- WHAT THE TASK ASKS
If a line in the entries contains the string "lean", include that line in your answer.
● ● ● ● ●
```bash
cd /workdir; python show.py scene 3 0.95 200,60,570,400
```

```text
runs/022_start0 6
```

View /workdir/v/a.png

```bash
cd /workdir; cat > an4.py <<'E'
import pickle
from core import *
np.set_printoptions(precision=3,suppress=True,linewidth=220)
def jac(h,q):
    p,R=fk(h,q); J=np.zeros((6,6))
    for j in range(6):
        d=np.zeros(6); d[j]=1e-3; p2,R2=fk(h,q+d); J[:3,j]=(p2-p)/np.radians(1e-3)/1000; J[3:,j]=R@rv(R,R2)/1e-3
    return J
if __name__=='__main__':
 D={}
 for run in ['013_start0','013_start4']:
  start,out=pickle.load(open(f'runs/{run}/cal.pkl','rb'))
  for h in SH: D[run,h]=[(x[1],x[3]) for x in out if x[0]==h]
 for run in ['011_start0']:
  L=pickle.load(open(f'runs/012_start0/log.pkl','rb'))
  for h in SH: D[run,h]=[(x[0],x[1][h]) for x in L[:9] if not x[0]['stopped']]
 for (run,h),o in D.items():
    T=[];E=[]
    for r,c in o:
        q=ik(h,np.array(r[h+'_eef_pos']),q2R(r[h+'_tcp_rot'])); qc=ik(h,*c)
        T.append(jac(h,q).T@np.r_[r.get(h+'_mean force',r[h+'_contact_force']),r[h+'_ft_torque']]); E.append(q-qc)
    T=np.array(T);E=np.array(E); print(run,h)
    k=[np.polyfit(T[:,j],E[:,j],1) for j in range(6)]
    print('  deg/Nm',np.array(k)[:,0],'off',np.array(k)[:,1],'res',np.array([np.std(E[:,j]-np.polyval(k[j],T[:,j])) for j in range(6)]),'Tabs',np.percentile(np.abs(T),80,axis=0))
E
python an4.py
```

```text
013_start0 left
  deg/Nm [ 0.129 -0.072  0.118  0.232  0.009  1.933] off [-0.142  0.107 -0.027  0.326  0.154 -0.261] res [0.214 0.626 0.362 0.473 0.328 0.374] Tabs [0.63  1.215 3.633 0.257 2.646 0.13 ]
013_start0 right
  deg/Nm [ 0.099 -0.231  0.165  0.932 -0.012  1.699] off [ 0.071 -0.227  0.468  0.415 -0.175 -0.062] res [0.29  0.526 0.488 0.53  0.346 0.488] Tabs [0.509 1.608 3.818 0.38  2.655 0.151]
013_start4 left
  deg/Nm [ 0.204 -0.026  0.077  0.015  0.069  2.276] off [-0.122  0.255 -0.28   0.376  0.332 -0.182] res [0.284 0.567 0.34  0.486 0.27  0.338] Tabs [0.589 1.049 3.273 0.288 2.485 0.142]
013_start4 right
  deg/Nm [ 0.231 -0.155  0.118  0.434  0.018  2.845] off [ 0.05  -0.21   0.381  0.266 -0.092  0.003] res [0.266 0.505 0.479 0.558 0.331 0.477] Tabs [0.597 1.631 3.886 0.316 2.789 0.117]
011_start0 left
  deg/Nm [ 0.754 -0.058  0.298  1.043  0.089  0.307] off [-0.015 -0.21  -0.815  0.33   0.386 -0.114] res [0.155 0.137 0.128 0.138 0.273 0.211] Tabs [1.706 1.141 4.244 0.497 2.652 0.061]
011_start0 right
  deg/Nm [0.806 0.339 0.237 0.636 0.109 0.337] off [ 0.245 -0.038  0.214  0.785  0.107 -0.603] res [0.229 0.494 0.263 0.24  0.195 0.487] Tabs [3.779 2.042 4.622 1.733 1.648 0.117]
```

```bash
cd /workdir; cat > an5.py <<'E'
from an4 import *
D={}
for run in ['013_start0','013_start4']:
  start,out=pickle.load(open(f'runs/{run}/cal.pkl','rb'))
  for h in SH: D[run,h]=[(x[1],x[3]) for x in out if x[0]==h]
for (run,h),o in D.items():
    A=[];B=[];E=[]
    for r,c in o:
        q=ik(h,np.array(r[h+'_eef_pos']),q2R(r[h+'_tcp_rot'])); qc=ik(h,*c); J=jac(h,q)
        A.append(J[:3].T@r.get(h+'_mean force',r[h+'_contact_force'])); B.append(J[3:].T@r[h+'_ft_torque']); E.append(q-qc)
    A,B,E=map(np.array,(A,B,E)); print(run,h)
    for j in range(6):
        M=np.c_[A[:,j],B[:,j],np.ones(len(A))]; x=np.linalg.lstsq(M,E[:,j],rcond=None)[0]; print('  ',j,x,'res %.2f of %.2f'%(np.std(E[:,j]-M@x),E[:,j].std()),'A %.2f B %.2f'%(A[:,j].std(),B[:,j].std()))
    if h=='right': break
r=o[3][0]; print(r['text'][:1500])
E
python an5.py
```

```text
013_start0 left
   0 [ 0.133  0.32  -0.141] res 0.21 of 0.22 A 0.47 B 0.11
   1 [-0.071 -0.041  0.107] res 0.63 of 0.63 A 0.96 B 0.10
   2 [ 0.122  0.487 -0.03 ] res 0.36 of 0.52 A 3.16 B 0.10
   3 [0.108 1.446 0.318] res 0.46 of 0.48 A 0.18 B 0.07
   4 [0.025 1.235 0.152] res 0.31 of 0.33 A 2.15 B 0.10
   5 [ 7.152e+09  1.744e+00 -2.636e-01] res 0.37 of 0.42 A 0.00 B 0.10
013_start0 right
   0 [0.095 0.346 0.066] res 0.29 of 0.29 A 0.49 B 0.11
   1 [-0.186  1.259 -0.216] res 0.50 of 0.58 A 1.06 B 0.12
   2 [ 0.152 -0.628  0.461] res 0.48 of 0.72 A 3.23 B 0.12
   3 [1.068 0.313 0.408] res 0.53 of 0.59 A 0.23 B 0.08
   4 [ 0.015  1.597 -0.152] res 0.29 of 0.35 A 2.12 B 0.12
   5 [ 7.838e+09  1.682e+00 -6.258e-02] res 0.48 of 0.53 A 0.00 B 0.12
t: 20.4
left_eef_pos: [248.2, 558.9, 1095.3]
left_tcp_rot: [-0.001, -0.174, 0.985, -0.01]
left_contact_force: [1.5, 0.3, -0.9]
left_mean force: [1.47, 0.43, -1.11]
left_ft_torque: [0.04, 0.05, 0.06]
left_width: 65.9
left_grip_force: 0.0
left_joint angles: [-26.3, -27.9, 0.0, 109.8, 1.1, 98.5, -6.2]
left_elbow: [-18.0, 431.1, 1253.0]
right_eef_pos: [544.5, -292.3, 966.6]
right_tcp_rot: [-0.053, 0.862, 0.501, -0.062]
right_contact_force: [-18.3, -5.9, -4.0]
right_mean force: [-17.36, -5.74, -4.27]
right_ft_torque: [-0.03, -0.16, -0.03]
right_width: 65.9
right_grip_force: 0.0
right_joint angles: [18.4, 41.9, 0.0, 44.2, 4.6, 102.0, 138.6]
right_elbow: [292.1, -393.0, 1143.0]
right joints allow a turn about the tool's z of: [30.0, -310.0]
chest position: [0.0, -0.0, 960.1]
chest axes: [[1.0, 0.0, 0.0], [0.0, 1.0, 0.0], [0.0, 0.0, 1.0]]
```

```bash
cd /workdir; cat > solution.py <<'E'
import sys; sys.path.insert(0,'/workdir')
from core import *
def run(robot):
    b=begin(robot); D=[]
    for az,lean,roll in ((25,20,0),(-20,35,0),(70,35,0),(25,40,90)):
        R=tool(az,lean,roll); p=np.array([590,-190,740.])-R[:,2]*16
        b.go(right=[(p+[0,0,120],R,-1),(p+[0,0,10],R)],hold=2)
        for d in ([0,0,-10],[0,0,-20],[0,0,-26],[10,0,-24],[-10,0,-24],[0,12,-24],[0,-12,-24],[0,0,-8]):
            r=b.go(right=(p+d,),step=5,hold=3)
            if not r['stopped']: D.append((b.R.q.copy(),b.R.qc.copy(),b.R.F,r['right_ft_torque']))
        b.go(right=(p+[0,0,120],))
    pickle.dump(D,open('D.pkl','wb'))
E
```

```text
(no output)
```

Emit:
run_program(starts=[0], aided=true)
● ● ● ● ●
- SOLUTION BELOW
    for az,lean,roll in ((25,20,0),(-20,35,0),(70,35,0),(25,40,90)):
        R=tool(az,lean,roll); p=np.array([590,-190,740.])-R[:,2]*16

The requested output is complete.